A quanto pare Caleb era stato chiamato a Madrid per un nuovo incarico di lavoro.

Callisto chiuse la porta alle sue spalle e si diresse verso le scale. «Ragazzi venite, è ora di andare a scuola»

Nessuno rispose. Li chiamò un' altra volta, ma di Sophia ed Austin non vi era traccia. Nonostante facesse molta fatica, con il cuore in gola per la preoccupazione, la donna salì sulla scale. Quando arrivò all'ultimo gradino per poco non scivolò visto che i bambini le saltarono addosso. Mormorò qualcosa sottovoce e si toccò la pancia. Mancavano circa quattro mesi al parto.

Quando pensi che una creatura stia nascendo dentro di te, non puoi fare altro se non essere felice. I bambini solo la cosa pià bella e speciale che Dio ci abbia dato ed essere genitore è una benedizione. Non ci sono parole adeguate nel descrivere la sensazione di tenere nelle proprie braccia un neonato e di toccare le sue piccole manine. Quando stai per diventare madre non puoi provare gioia maggiore, gli occhi ti si riempiono di lacrime ed il petto si alza e si abbassa per l'emozione, la felicità e la trepidazione. Per la prima volta, dopo tanto mesi, quel bambino per Callisto significava una nuova rinascita, un nuovo punto da cui ricominciare.

«Dai su, siamo in ritardo»

Austin e Sophia presero i loro rispettivi zaini e salirono in macchina. Callisto mise in moto l' auto e in meno di dieci minuti era arrivata davanti scuola. «Ci vediamo alle 14:00 ragazzi, a dopo» baciò le loro fronti e li lasciò andare. Attraversò la strada ed una macchina ferma al semaforo rosso attirò la sua attenzione: sul sedile anteriore destro c'era un giacchetto. Quel giacchetto rosso con la bandiera canadese era di Jason, ne era sicura. «Da chi hai preso quella giacca?»

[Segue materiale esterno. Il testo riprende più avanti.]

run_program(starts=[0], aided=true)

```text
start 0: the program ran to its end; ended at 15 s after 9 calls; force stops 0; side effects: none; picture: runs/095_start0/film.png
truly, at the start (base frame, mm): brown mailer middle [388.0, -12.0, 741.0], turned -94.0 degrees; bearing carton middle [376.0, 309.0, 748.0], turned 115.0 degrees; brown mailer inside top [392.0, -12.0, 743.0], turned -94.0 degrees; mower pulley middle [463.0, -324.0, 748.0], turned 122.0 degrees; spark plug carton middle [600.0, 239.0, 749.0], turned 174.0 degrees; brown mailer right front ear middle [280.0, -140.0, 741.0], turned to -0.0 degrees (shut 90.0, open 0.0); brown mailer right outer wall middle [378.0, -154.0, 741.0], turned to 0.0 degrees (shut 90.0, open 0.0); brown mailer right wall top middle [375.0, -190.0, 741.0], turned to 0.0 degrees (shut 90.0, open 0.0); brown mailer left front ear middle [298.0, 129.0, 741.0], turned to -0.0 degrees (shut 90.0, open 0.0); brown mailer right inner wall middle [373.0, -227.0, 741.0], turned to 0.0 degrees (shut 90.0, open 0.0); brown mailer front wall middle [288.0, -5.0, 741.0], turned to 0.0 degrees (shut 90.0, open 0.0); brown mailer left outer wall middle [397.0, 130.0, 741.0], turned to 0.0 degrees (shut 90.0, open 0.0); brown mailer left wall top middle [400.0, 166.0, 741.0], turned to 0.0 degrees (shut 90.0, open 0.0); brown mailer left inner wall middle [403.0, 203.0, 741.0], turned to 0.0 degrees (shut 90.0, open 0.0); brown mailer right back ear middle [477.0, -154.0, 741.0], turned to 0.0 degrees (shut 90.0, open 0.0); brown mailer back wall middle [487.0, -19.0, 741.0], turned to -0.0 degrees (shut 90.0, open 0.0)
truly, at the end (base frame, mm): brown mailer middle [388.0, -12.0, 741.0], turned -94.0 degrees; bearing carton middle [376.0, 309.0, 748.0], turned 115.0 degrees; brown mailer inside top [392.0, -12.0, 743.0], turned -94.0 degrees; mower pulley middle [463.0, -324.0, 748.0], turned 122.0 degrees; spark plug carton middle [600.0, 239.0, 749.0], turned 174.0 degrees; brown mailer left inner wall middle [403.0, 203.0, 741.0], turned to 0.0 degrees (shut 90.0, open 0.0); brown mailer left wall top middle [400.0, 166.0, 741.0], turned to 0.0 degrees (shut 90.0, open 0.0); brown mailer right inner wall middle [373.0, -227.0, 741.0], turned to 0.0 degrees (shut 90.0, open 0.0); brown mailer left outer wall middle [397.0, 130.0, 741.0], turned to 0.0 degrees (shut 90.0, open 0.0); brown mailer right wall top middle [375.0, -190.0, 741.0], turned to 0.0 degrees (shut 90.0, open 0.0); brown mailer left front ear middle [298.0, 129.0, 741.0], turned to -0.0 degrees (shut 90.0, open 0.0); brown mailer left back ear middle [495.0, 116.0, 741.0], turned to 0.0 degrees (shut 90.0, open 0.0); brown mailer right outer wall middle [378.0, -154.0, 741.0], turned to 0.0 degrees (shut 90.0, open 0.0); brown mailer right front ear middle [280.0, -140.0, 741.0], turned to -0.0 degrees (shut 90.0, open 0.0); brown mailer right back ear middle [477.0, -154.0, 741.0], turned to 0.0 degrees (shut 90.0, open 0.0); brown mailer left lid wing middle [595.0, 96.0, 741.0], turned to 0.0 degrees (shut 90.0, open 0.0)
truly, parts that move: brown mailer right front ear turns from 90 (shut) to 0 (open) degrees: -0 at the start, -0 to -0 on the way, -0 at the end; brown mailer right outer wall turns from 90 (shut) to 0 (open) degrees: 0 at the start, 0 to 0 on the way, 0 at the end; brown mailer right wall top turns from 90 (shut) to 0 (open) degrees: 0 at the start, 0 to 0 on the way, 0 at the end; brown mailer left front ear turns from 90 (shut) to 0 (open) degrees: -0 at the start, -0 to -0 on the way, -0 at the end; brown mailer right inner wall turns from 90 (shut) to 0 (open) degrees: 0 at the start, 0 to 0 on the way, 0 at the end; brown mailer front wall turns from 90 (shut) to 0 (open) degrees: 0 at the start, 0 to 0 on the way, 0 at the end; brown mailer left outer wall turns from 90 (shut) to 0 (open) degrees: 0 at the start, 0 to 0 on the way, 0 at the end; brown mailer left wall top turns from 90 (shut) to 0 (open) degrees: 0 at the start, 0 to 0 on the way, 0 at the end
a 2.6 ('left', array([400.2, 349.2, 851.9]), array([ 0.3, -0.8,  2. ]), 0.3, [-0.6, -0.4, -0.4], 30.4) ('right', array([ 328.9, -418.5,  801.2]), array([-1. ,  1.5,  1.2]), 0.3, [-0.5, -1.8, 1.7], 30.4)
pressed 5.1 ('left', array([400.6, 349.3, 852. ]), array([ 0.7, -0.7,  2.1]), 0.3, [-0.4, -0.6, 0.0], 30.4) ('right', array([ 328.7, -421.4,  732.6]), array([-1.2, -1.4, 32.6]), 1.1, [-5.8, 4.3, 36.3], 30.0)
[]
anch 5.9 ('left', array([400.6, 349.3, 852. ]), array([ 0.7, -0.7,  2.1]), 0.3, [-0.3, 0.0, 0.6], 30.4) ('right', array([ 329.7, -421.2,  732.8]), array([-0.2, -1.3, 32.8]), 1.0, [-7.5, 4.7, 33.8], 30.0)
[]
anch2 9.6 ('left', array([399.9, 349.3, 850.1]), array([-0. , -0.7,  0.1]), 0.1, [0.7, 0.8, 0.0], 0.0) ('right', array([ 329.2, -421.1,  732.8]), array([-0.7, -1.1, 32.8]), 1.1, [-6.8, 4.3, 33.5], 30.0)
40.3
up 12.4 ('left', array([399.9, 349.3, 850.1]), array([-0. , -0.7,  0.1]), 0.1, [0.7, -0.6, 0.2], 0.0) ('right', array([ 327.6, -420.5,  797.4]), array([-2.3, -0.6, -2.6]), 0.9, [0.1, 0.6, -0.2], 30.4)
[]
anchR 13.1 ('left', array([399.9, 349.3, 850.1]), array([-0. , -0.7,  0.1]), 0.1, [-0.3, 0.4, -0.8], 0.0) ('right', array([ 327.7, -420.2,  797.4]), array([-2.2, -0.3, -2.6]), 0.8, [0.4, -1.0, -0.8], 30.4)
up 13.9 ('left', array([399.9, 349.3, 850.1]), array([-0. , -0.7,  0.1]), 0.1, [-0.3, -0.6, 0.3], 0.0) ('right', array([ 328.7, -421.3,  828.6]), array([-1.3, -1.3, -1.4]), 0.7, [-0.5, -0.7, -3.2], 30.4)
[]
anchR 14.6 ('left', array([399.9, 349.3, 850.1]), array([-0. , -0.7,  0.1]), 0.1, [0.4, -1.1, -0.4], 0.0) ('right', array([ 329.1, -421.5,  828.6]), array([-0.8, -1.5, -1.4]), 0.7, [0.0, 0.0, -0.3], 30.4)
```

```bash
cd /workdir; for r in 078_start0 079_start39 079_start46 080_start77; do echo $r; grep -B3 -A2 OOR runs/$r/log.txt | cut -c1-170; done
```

Josè sbatté le mani sul volante. «Non so di cosa lei stia parlando, si sta confondendo»

«No, io ti ho già visto. Eri tu quando una notte mi sono fermata in un pub e casualmente sapevi che fossi incinta. Perché sei in città?»

L' uomo, al scattare del verde, stava per continuare il suo viaggio quando Callisto scese dalla macchina, bloccando il traffico, e gli si posizionò davanti. «Rispondi alla mia domanda»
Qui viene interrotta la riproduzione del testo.